Por Andreia Marques Pereira ,

ACASADABOAVISTA, no Porto, é muita coisa, mas não é fácil de definir. O Chiado Café Literário é parte integrante do projecto, onde se desenvolvem actividades que vão desde workshops para crianças a jantares temáticos, exposições, concertos e, claro, apresentações de livros — da Chiado e não só.

Entra-se como se se entrasse numa casa, mas não numa casa qualquer. Uma casa da alta burguesia, erudita, boémia, lúdica, até. ACASADABOAVISTA é muita coisa, mas não é fácil de definir. Talvez possamos começar a simplificar, dizendo que uma das coisas que é, é o Chiado Café Literário, a sua grande âncora. Mas tem muitos mais fôlegos. Só a própria casa vale uma visita quase museológica, valendo-se da arquitectura quase intocada de inícios do século XX (1901), com estuques e pinturas murais e de tecto, a que os novos locatários acrescentaram mobiliário a condizer. Por isso, siga-se Fernando Pessoa, cuja estátua a emergir de livros está à porta (e já foi confundida com uma de Joyce), entre-se, visite-se, sente-se. A casa é para todos e aqui vive cultura, no seu sentido mais lato.
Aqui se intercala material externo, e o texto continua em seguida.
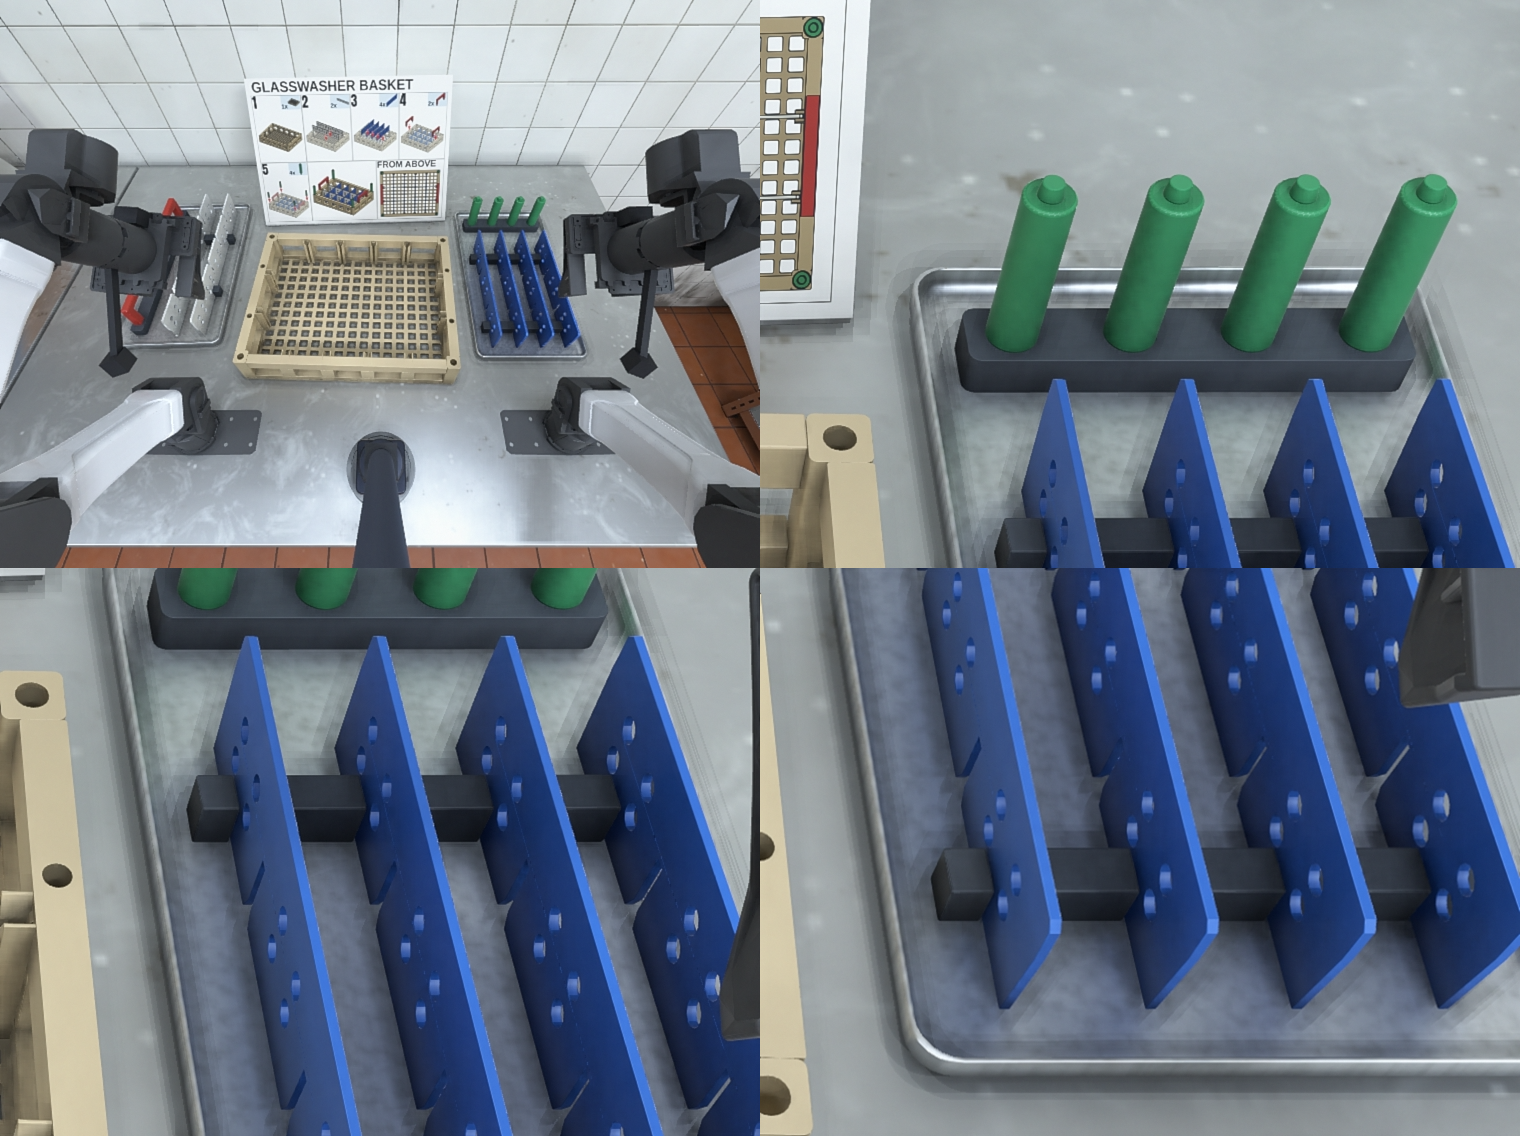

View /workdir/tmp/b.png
Depois de anos fechada, a casa de fachada revestida a granito no rés-de-chão (elevado) e janelas com voltas mouriscas foi o local perfeito para Luís Pires e Sofia Pinto concretizarem o “desejo de ter uma livraria que associasse café, bar e, eventualmente, gatos”, explica Luís. O único gato que vemos é de pano e está numa cadeira de crianças antiga, madeira escura, porque a legislação é exigente e não foi possível concretizar essa vontade.

E, entretanto, a ideia inicial mudou quando a Chiado Editora abriu o Chiado Clube Literário & Bar em Lisboa. Luís Pires, que é representante da editora no Porto, decidiu lançar o desafio aos responsáveis para se abrir algo semelhante no Porto. E como não queriam ficar “amarrados”, digamos, a uma marca e às actividades que ela desenvolve decidiram criar o “chapéu” de ACASADABOAVISTA: o Chiado Café Literário é parte integrante da casa onde se desenvolvem actividades que vão desde workshops para crianças a jantares temáticos, exposições, concertos e, claro, apresentações de livros — da Chiado e não só.

Os concertos mais intimistas acontecem na sala do café literário. Um ou dois músicos apenas, porque o espaço não dá para mais. É acolhedor, um quadrado flanqueado por janela alta e duas portas-janelas — acesso à varanda e à esplanada traseiras —, com lambril alto a toda a volta e a parede pintada de verde tão verde que há confusão com o pano das mesas de bilhar. O topo do lambril forma prateleiras que, claro, se enchem de livros (os que estão em pé são novos, os deitados são usados mas podem ser vendidos), que, aliás, parecem preencher todas as reentrâncias da sala, que se enche de mesa redondas de madeira e sofás — o balcão fica noutra sala, umbilicalmente ligada a esta por uma porta larga de vidro, sempre aberta, no mais puro estilo Art Déco, a imagem gráfica da casa.

Todo o mobiliário foi resultado do afã de busca por todo o país pelas peças certas — e aqui foi Sofia que liderou, já que o mobiliário antigo e a roupa vintage são as suas paixões, que encontram mais espaço aqui na casa — e de transformações: o balcão do bar, por exemplo, era um antigo livreiro. 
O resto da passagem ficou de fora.